Caminhos promissores
Novos tratamentos têm sido
usados nos últimos anos contra vários tipos de câncer, entre eles a
quimioterapia baseada em peptídeos. Essas moléculas despertam interesse em
decorrência de algumas vantagens, como a capacidade de atingir especificamente
células tumorais e a baixa toxicidade em tecidos normais. Podem ser usadas em
terapias baseadas apenas em peptídeos ou conjugadas com outros tipos de
medicamento, com aplicação como reagentes celulares, ligantes e vacinas, por
exemplo.
Na pesquisa para avaliar o
efeito antitumoral de Rb4, o grupo de cientistas investigou o crescimento e a
morfologia em células de melanoma (B16F10-Nex2) cultivadas. O peptídeo foi
capaz de interferir na morfologia, replicação e associação do melanoma.
Isso porque as células
tratadas com Rb4 não se replicaram e formaram aglomerados rapidamente –
fenômeno não observado no grupo-controle. Após 24 horas de incubação, as
células também perderam sua morfologia natural.
Além disso, Rb4 reduziu o
número de nódulos metastáticos pulmonares no modelo de melanoma singênico
(animais gêmeos). Esse resultado foi detectado após células do câncer terem
sido injetadas por via intravenosa nos camundongos. Eles receberam tratamento
de cinco injeções do peptídeo (300 microgramas/por animal) em dias alternados,
o que atrasou o crescimento tumoral em até 40 dias.

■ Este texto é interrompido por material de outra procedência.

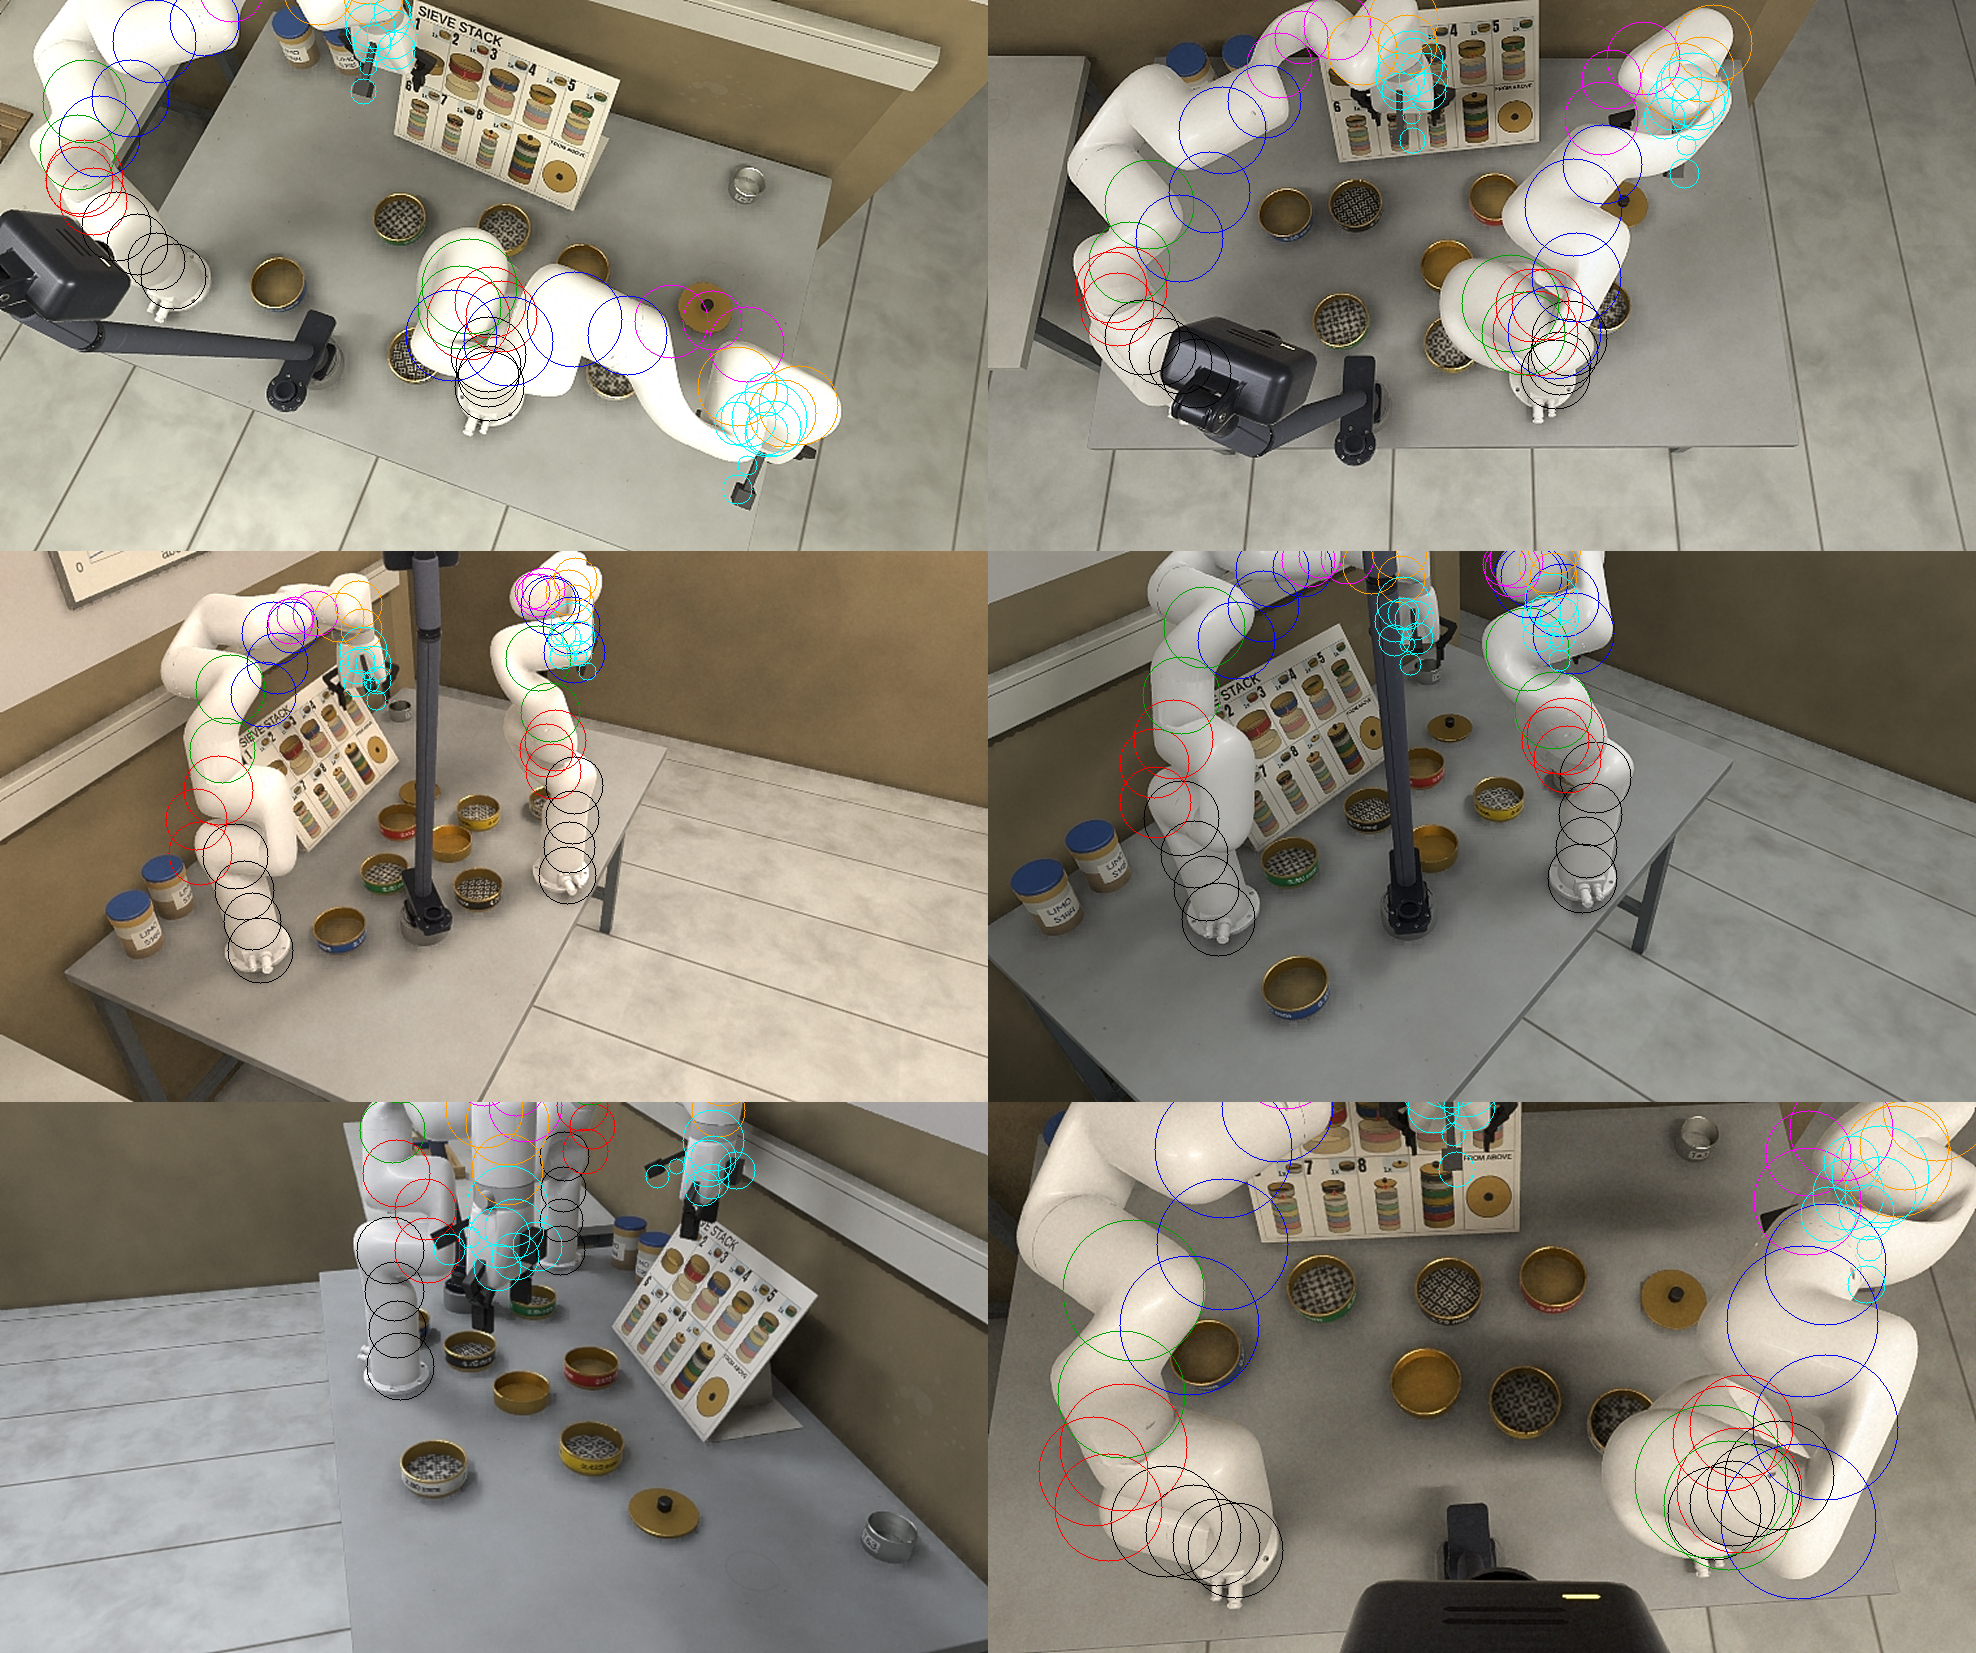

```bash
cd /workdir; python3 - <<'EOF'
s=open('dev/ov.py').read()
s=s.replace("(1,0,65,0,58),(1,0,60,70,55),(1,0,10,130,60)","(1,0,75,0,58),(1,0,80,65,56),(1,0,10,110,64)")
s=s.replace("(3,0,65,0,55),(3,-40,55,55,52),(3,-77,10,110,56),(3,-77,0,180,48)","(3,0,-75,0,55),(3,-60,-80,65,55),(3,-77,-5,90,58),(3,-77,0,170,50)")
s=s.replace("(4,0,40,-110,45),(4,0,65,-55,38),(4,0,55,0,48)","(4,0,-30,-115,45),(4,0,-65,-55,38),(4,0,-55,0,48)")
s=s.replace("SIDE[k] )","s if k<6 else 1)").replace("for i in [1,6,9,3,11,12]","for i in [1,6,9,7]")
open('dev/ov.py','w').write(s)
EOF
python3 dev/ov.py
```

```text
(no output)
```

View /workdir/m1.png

A taxa de sobrevivência dos
camundongos tratados com Rb4 foi maior do que a de grupos-controle, aumentando
a sobrevida em mais de 25% e em até dez dias.
O melanoma tem origem nas
células que produzem a melanina, substância que determina a cor da pele, podendo
aparecer em várias partes do corpo humano. Embora o câncer de pele seja o mais
frequente no Brasil, correspondendo a cerca de 30% dos tumores, o melanoma
representa 3% das neoplasias malignas. No entanto, é o tipo mais grave devido à
alta possibilidade de provocar metástase, ou seja, de se disseminar por outros
órgãos.
Segundo estimativas do
Instituto Nacional de Câncer (Inca), são cerca de 8.400 novos casos ao ano. Em
2019, foram 1.978 mortes.
O artigo PLP2-derived peptide Rb4 triggers PARP-1-mediated necrotic death in murine melanoma cells pode ser lido em: www.nature.com/articles/s41598-022-06429-8.